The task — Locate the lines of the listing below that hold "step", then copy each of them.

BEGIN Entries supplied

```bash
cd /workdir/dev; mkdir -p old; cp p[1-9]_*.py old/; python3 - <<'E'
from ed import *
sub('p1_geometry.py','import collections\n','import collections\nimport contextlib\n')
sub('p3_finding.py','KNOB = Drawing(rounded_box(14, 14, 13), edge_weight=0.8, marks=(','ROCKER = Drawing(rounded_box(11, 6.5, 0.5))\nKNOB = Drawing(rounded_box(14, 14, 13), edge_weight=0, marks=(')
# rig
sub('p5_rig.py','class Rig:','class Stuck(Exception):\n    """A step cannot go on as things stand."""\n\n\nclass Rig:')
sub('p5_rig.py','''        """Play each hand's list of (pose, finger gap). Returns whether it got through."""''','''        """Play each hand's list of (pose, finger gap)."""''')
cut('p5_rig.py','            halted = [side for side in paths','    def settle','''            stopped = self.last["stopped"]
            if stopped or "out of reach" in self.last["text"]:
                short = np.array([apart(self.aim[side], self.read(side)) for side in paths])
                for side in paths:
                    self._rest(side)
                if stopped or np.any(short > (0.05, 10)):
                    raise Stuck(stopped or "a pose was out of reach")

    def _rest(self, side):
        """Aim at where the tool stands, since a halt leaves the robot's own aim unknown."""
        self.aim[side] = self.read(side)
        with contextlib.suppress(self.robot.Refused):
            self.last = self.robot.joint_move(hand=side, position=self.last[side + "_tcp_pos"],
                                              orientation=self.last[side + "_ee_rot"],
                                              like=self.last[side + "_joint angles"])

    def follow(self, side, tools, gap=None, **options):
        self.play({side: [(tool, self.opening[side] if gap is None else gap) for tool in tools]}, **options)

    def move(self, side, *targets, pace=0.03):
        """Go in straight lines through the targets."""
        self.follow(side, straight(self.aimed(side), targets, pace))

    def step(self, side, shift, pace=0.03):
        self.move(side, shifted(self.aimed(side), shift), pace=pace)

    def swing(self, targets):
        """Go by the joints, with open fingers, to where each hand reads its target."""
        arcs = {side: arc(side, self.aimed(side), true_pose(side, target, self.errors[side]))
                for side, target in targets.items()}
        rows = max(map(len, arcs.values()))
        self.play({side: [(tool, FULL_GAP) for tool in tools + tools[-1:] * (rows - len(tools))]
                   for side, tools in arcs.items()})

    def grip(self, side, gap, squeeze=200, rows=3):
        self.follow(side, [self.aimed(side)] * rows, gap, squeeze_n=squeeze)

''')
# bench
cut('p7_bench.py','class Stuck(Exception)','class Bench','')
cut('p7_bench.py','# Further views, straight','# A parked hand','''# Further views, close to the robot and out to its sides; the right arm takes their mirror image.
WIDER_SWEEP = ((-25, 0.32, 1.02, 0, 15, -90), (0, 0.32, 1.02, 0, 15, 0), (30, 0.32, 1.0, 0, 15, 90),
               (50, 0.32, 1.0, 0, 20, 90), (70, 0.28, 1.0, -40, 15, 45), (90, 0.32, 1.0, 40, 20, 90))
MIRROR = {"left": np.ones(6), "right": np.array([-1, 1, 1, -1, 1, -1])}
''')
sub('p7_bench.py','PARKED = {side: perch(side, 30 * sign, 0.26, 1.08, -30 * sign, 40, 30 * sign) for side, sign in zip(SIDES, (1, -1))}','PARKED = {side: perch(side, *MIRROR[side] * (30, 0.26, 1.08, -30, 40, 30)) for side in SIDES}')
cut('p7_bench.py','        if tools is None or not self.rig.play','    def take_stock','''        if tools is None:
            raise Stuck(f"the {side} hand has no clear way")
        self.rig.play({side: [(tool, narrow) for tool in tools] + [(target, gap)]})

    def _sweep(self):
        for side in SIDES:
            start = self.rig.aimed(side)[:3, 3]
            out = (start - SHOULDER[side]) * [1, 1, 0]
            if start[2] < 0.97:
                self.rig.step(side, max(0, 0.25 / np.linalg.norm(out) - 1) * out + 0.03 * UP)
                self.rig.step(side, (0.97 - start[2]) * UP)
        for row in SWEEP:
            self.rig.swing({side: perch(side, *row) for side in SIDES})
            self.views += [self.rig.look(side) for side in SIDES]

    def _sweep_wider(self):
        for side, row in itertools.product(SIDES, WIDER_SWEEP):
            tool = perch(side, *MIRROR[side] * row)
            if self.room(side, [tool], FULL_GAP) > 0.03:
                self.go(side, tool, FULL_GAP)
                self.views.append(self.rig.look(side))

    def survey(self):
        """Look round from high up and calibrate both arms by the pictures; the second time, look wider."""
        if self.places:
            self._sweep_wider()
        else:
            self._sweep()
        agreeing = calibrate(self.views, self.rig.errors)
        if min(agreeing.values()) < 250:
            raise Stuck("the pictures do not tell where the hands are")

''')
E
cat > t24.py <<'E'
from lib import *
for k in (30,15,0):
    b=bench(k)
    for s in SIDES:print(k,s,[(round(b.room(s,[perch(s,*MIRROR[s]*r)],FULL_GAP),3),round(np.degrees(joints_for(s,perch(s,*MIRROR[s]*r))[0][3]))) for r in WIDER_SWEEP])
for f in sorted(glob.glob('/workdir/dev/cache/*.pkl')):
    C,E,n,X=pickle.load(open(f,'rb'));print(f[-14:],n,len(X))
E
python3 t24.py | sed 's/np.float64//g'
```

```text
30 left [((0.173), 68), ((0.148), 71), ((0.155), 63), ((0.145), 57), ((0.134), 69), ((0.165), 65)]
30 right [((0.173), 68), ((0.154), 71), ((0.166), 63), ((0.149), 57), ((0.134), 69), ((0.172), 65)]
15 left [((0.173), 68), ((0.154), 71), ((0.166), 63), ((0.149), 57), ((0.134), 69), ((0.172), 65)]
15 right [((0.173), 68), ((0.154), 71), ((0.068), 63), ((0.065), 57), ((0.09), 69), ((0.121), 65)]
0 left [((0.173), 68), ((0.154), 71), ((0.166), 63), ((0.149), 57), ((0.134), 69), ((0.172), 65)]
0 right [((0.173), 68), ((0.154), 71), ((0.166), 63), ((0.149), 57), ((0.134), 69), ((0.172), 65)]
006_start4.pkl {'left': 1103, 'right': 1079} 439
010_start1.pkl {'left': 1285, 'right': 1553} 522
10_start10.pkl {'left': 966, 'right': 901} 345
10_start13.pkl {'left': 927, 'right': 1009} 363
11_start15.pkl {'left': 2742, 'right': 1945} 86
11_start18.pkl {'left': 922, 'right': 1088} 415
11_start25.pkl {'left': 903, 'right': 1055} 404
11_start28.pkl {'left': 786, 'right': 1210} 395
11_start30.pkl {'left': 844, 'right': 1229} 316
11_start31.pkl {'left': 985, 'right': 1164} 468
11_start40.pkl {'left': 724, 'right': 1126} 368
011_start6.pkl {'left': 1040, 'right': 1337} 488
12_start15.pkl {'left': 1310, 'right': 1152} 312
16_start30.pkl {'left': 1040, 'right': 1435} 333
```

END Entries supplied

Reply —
sub('p5_rig.py','class Rig:','class Stuck(Exception):\n    """A step cannot go on as things stand."""\n\n\nclass Rig:')
    def step(self, side, shift, pace=0.03):
                self.rig.step(side, max(0, 0.25 / np.linalg.norm(out) - 1) * out + 0.03 * UP)
                self.rig.step(side, (0.97 - start[2]) * UP)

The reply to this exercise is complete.